Fue a sentarse. Una mueca horrorizada se dibujó en el rostro de Loredan.
—¿Cuánto tiempo tenemos?
—Estamos en el Tercer Círculo, alteza.
Lentamente, el dux alzó la mirada. La expresión de su rostro se había endurecido. Sus ojos lanzaban chispas.
—Nombres, Viravolta. ¿Me oye? Quiero nombres.
Pietro cruzó una mirada con Vindicati. De nuevo se hizo el silencio.
—Que los Diez y la Crimínale dediquen todos sus efectivos a este asunto si es preciso —añadió Loredan—. Pero encuéntrenlos.
El manto púrpura del dux crujió suavemente. Loredan, erguido ante ellos, concluyó:
—Consideren que estamos en guerra.
Emilio recibió el encargo de reclutar a setenta y dos agentes de confianza. Cada uno de ellos desfiló ante los ojos del miembro de los Diez y los de Pietro en una de las salas secretas de los Plomos, a unos pasos de las prisiones, en el lugar donde habitualmente se sometía a los condenados al tormento.
Pietro quiso aprovechar la ocasión para informarse sobre Giacomo; pero a la entrada de las celdas donde él mismo se encontraba poco tiempo antes, tropezó con el guardián, ese buitre de Lorenzo Basadonna, que le sonrió con sus dientes mellados mientras levantaba la linterna.
—¿Y bien? Parece que tienes prisa por volver…
Basadonna le negó el acceso a las celdas, mientras hacía tintinear groseramente las llaves que colgaban de su cintura bajo el abombado vientre.
—¿Puedo hablar con él, al menos?
—Si quieres… —replicó Lorenzo con una risotada.
Pietro alzó la voz para llamar a Casanova.
—¡Giacomo! ¡Giacomo, soy yo, Pietro! ¿Me oyes?

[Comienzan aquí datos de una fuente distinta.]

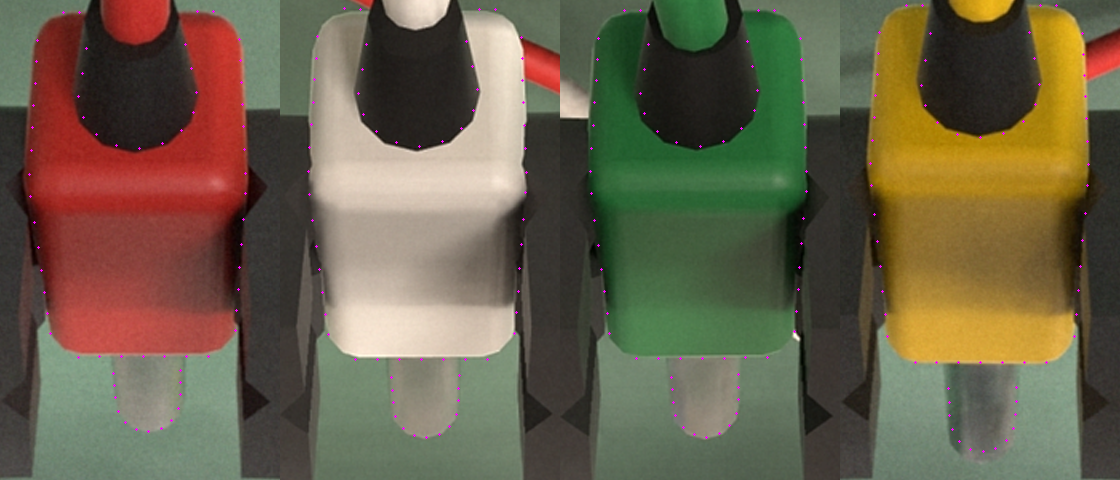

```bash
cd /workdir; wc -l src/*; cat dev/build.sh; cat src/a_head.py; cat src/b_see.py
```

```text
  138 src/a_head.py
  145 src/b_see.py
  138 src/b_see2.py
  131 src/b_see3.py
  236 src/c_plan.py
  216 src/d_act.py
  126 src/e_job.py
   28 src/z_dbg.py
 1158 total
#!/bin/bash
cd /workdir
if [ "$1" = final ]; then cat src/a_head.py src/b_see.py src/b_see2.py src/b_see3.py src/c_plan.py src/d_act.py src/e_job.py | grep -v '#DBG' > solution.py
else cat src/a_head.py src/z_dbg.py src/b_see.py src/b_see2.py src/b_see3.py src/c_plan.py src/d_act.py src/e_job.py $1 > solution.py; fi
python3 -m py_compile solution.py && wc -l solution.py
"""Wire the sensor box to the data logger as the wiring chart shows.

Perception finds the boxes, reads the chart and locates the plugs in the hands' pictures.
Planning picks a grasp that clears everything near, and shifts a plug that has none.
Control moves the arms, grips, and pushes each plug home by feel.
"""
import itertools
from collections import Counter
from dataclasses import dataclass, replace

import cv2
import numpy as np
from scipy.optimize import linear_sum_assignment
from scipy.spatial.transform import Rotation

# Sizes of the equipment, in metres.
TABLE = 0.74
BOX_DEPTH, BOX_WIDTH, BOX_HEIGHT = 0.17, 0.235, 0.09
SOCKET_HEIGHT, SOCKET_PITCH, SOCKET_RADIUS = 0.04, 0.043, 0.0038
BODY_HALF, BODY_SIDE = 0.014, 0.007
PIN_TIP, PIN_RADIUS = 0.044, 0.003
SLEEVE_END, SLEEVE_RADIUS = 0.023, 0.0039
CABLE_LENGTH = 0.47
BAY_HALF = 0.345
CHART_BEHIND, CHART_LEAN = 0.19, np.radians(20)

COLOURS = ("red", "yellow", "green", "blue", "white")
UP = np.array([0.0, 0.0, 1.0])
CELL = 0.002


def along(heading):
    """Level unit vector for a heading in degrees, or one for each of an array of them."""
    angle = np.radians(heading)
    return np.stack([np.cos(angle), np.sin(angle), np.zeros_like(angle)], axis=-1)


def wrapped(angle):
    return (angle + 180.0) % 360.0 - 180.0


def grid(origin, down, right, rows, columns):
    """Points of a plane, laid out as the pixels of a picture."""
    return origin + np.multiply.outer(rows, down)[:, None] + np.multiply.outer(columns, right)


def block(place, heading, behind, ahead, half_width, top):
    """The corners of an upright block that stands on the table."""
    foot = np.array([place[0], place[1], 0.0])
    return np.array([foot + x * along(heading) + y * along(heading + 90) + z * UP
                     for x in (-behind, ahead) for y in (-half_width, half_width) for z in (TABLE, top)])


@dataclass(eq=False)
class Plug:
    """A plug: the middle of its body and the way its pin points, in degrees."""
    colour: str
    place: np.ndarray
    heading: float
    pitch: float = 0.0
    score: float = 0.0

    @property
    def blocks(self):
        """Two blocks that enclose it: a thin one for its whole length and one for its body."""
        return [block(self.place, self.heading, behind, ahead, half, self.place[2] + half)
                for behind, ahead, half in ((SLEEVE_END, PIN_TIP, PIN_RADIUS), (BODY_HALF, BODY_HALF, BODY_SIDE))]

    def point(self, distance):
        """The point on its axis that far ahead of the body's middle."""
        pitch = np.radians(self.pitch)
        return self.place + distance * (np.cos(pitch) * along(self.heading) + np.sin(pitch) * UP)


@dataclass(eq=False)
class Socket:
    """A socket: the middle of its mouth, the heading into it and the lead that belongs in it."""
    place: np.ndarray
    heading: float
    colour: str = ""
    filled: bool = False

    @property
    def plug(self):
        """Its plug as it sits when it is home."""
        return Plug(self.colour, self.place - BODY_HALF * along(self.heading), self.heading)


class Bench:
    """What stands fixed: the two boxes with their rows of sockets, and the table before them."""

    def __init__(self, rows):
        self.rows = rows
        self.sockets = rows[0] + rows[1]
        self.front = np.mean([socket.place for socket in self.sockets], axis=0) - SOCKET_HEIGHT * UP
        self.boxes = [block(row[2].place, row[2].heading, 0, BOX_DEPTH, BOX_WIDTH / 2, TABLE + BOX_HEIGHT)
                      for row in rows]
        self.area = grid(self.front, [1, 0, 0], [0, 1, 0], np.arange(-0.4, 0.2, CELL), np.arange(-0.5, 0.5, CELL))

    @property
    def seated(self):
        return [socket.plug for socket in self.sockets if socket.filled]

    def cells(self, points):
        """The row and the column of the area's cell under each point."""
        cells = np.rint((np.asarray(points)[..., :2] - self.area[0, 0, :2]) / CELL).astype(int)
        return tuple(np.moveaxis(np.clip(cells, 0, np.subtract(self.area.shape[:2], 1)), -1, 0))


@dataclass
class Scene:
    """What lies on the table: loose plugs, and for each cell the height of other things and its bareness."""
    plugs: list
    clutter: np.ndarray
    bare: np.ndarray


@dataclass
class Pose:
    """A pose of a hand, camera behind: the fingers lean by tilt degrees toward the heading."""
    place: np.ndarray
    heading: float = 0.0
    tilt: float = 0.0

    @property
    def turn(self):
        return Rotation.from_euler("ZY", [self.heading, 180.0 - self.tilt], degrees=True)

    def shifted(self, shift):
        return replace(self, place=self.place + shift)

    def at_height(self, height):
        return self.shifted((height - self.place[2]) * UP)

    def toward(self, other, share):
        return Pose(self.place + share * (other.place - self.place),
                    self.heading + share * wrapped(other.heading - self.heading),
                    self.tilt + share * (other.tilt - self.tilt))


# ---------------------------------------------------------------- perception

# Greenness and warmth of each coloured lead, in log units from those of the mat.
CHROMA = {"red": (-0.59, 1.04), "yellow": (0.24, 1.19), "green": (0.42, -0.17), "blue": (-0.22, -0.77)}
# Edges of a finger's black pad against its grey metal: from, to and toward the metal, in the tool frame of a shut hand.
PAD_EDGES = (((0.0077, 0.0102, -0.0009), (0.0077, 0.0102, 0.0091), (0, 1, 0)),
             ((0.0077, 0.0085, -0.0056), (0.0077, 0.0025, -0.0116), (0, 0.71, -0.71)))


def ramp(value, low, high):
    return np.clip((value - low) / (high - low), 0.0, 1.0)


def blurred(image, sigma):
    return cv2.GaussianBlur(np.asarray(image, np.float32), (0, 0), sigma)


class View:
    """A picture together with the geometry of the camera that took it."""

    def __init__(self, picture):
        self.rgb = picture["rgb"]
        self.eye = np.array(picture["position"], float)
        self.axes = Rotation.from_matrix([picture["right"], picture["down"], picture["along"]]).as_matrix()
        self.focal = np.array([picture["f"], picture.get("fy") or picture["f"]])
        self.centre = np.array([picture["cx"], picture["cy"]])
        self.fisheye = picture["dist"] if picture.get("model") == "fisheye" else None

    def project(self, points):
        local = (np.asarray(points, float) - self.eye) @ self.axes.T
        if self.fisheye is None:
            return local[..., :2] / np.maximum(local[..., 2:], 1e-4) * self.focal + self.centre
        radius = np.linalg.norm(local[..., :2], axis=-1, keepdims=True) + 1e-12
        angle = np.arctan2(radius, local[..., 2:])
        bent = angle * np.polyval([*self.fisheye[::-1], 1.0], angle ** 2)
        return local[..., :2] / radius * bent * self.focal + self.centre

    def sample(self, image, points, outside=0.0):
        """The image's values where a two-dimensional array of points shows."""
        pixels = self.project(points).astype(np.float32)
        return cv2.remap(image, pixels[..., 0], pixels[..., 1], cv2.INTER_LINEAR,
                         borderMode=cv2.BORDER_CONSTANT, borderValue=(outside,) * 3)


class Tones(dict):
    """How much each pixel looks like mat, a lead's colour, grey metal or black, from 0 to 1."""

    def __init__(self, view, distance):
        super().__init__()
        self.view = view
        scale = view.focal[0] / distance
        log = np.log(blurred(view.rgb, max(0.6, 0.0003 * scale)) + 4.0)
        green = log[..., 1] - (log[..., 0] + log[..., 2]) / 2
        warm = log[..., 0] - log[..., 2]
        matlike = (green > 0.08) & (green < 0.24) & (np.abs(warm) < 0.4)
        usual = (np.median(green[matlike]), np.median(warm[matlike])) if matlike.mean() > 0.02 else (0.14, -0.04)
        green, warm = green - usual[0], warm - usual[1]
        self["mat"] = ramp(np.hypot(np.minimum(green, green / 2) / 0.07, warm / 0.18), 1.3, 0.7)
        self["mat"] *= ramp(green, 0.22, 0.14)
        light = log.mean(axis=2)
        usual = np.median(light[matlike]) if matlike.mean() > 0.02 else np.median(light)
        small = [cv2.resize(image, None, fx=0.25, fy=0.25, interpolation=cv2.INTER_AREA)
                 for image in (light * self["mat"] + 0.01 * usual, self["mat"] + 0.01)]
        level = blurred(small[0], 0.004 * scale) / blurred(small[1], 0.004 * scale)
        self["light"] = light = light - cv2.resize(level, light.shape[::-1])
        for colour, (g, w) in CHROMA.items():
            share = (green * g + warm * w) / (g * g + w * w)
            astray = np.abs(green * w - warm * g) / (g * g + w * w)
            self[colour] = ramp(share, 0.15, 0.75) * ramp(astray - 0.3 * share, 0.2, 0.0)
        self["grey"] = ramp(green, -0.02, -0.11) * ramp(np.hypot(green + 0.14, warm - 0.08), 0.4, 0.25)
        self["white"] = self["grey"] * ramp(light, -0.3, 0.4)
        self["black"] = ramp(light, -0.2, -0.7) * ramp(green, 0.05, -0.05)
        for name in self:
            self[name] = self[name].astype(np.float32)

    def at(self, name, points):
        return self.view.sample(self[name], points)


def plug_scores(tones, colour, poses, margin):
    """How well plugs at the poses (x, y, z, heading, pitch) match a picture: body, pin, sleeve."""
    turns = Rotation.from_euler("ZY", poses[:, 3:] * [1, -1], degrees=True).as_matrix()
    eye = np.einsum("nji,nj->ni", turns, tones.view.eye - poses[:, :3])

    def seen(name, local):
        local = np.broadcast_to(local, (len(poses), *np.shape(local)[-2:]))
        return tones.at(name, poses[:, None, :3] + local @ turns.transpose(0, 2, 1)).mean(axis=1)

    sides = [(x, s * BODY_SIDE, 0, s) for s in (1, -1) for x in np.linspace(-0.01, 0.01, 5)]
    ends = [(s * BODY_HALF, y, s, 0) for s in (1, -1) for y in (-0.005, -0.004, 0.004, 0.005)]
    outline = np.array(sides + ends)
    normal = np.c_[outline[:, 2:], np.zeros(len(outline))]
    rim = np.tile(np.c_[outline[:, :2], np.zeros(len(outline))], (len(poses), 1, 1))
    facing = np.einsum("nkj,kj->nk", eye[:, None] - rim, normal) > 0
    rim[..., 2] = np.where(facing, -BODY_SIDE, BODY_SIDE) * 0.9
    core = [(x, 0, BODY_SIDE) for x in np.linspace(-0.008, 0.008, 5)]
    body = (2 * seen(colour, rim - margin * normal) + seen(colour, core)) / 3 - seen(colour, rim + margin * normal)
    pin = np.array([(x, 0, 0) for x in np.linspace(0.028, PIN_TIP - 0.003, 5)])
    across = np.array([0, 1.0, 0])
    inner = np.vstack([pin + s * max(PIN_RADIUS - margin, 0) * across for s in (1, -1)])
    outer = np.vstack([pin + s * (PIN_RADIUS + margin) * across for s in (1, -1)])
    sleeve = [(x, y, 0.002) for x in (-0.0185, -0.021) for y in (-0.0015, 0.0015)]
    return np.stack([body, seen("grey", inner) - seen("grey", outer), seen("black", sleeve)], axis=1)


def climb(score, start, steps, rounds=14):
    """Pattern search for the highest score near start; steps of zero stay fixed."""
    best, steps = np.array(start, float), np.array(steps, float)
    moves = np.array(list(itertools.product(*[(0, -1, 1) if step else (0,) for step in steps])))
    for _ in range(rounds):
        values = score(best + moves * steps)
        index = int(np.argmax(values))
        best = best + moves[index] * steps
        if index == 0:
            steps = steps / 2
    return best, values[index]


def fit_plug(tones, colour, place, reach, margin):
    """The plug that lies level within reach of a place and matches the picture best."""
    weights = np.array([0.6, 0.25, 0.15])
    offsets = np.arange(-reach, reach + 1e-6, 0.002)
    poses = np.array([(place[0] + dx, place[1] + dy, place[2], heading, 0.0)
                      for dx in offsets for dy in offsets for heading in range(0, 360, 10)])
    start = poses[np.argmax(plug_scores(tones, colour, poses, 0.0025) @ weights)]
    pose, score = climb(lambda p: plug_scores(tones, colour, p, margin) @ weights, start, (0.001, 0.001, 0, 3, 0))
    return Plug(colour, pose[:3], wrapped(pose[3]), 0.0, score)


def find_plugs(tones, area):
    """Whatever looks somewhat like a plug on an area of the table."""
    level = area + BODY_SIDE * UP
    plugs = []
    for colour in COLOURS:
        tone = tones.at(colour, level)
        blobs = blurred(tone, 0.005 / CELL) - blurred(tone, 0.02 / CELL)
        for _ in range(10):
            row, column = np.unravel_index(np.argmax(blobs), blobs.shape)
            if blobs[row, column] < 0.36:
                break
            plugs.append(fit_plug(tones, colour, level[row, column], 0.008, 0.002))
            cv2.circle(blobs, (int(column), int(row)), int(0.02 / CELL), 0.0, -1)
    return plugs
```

Esperó un par de segundos; luego el prisionero respondió. Los dos pudieron conversar unos minutos, con Basadonna en medio, que se complacía en exhibir sus tristes poderes y disfrutaba viéndose de nuevo en el papel de acompañante de esos señores, o más bien, de maestro de ceremonias. Aunque si Pietro hubiera podido seguir adelante por aquellos sombríos pasillos, tampoco habría llegado a ver de Giacomo más que su ojo detrás del tragaluz y una parte de su rostro. De vez en cuando un grito o la imploración lúgubre de otro prisionero interrumpían la conversación, pero aun así pudieron hablar lo suficiente para que Pietro se tranquilizara con respecto al estado de salud de su antiguo camarada. Naturalmente no le dijo nada del asunto que le preocupaba; de todos modos, se alegró de saber que Giacomo se encontraba bien. A Pietro le hubiera gustado aprovechar la situación para negociar con Vindicad el reclutamiento de Casanova para su grupo; pero este, igual que el jefe de la Quarantia Crimínale, no quería oír hablar de ello.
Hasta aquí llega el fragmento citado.